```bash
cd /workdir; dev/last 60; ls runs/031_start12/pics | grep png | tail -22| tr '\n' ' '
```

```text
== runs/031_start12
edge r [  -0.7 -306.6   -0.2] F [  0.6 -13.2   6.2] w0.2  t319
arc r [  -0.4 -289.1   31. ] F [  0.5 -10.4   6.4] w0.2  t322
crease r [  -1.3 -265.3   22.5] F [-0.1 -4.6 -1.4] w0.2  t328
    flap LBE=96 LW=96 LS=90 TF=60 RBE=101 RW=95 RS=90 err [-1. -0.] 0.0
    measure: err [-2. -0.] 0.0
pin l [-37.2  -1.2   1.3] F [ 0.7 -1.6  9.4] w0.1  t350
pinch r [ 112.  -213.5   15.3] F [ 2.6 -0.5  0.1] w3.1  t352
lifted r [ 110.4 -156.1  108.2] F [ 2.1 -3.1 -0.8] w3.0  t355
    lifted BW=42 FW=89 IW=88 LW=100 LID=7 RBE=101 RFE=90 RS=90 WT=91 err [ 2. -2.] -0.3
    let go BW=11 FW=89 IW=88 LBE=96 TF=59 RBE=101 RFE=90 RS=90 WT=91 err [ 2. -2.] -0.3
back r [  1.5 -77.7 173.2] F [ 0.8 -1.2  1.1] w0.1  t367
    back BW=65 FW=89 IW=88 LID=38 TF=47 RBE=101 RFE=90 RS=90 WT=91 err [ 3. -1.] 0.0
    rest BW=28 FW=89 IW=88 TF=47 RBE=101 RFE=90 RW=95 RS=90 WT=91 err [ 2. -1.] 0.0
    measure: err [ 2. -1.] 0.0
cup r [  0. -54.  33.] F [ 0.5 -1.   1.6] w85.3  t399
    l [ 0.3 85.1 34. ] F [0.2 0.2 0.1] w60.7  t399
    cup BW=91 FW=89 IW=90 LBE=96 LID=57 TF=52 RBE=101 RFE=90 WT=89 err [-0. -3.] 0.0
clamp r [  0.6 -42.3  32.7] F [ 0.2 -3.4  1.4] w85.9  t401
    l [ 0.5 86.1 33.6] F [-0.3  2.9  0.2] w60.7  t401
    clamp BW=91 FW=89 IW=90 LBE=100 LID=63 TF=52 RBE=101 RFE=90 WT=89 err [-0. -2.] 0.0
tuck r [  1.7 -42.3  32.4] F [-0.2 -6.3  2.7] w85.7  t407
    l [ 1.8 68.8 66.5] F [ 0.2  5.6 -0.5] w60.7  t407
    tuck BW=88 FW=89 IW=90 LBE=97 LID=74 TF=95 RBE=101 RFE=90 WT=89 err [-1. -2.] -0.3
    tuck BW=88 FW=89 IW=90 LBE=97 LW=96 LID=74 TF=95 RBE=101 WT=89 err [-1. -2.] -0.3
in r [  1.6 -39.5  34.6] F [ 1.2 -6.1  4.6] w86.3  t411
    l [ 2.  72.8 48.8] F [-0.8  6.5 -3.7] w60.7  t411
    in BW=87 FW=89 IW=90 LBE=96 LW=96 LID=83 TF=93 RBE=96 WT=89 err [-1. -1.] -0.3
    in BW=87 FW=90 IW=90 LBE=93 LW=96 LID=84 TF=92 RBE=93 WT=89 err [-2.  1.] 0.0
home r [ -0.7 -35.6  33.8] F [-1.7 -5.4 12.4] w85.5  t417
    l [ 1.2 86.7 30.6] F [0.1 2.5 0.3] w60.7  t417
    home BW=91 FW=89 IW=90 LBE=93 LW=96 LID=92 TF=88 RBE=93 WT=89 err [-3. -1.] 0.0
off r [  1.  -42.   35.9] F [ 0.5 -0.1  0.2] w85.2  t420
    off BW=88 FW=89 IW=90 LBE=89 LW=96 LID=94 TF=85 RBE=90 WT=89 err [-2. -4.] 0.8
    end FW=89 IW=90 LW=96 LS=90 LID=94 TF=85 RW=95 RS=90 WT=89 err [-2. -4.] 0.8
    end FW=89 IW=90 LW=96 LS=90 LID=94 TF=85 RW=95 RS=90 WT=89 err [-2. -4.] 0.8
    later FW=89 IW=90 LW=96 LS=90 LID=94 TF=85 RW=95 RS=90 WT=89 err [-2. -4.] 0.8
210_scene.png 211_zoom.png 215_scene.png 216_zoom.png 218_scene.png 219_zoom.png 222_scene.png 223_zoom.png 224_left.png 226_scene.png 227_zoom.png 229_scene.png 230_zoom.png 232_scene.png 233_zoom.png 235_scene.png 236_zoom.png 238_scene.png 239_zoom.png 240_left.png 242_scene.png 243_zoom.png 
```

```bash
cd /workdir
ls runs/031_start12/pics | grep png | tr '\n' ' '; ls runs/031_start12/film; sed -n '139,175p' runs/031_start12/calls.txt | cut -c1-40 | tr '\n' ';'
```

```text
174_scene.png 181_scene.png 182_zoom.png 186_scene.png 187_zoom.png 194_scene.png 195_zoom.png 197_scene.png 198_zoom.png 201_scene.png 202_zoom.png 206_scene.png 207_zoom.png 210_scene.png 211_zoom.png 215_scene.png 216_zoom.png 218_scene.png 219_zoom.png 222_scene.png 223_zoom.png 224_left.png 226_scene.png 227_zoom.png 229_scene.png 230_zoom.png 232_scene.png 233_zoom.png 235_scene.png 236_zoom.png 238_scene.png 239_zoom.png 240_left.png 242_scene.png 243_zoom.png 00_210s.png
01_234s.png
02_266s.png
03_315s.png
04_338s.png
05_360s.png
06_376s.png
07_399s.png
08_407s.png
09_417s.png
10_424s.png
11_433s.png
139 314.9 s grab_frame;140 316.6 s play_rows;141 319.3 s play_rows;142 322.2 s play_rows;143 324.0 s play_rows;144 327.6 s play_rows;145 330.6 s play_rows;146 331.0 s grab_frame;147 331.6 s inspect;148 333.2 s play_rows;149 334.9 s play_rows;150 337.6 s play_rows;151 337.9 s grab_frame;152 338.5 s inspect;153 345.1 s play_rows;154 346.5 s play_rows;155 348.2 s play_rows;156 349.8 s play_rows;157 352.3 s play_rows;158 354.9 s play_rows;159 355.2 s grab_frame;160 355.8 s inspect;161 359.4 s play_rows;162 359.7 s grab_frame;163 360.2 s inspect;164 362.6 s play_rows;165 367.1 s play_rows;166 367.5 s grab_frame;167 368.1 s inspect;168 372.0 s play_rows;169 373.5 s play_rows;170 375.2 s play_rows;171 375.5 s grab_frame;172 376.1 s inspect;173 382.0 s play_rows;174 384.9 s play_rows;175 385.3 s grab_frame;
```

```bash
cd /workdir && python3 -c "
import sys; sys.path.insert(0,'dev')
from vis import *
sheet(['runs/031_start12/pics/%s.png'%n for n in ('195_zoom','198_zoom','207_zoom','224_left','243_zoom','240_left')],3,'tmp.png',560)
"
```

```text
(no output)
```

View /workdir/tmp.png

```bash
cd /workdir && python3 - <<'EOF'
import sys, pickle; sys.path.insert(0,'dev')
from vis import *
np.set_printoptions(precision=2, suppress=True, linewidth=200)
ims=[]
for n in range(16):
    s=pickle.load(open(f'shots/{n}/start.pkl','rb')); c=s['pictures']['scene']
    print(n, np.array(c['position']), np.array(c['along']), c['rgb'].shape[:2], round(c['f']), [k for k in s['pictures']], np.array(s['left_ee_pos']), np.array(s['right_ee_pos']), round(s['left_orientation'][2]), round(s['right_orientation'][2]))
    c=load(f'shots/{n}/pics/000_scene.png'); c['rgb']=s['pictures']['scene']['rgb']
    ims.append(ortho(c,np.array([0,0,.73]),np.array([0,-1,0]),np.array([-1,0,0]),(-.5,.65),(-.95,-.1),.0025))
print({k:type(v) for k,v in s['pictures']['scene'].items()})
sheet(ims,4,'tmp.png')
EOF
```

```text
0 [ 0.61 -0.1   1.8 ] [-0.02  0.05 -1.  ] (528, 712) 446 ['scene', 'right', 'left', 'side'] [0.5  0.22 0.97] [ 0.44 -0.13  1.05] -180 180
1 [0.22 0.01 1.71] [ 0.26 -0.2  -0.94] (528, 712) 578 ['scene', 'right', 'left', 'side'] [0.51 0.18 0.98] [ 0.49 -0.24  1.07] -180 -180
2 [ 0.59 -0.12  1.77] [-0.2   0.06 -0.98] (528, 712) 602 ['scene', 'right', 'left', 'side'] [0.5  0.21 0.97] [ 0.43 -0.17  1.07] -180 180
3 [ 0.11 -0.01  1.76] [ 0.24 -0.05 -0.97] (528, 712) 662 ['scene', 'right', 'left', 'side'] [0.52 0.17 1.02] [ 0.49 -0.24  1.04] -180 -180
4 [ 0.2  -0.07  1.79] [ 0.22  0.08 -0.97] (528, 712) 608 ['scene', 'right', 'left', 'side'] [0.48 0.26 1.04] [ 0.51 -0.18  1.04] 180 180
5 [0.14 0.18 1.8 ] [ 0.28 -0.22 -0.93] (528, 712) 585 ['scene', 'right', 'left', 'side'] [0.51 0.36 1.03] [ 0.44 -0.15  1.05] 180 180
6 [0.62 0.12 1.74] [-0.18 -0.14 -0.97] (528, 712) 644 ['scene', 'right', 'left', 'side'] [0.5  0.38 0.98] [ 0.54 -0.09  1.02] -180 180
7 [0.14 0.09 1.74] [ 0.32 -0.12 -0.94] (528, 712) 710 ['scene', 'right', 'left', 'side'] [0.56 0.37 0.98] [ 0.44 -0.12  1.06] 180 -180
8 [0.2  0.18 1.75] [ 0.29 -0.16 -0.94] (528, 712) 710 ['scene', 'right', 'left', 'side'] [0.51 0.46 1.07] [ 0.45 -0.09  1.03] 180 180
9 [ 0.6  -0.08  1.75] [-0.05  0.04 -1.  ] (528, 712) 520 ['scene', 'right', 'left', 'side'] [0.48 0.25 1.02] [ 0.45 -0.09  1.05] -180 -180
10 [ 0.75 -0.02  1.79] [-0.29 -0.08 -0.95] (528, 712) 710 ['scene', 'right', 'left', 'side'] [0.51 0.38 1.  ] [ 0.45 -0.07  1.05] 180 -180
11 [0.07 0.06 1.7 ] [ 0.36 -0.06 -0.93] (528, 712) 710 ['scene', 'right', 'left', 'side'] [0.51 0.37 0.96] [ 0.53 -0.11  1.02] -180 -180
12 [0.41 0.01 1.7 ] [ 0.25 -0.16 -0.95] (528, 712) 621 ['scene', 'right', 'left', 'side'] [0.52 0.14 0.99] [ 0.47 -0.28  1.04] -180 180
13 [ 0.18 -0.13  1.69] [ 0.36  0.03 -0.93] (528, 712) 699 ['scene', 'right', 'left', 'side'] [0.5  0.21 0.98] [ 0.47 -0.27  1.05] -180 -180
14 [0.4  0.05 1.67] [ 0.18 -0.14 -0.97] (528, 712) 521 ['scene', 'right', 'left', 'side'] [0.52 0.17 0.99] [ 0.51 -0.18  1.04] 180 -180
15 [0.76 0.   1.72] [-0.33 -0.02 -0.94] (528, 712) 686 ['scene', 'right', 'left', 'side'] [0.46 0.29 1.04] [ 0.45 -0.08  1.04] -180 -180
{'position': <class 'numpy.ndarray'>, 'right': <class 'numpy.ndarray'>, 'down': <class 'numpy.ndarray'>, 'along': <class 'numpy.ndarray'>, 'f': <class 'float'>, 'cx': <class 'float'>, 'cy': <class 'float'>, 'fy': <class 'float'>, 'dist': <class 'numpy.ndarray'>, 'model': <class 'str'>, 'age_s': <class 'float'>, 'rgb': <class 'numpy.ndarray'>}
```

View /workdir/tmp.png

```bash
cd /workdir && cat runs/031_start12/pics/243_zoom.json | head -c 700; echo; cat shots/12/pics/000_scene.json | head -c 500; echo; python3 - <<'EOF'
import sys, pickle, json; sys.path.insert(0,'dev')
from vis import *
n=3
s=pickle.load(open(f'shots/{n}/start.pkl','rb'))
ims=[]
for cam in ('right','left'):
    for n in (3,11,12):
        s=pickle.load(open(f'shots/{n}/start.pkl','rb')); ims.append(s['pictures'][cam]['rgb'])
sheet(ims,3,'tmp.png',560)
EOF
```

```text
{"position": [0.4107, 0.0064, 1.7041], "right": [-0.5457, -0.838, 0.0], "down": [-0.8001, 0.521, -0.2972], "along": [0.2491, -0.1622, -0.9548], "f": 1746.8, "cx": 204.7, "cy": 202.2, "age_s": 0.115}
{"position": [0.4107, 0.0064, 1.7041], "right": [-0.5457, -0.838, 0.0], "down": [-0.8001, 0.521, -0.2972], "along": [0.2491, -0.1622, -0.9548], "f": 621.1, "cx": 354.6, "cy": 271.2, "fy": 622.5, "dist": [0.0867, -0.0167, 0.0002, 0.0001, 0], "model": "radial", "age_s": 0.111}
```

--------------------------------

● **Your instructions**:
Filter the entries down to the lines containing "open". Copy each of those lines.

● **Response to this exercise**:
    s=pickle.load(open(f'shots/{n}/start.pkl','rb')); c=s['pictures']['scene']
s=pickle.load(open(f'shots/{n}/start.pkl','rb'))
        s=pickle.load(open(f'shots/{n}/start.pkl','rb')); ims.append(s['pictures'][cam]['rgb'])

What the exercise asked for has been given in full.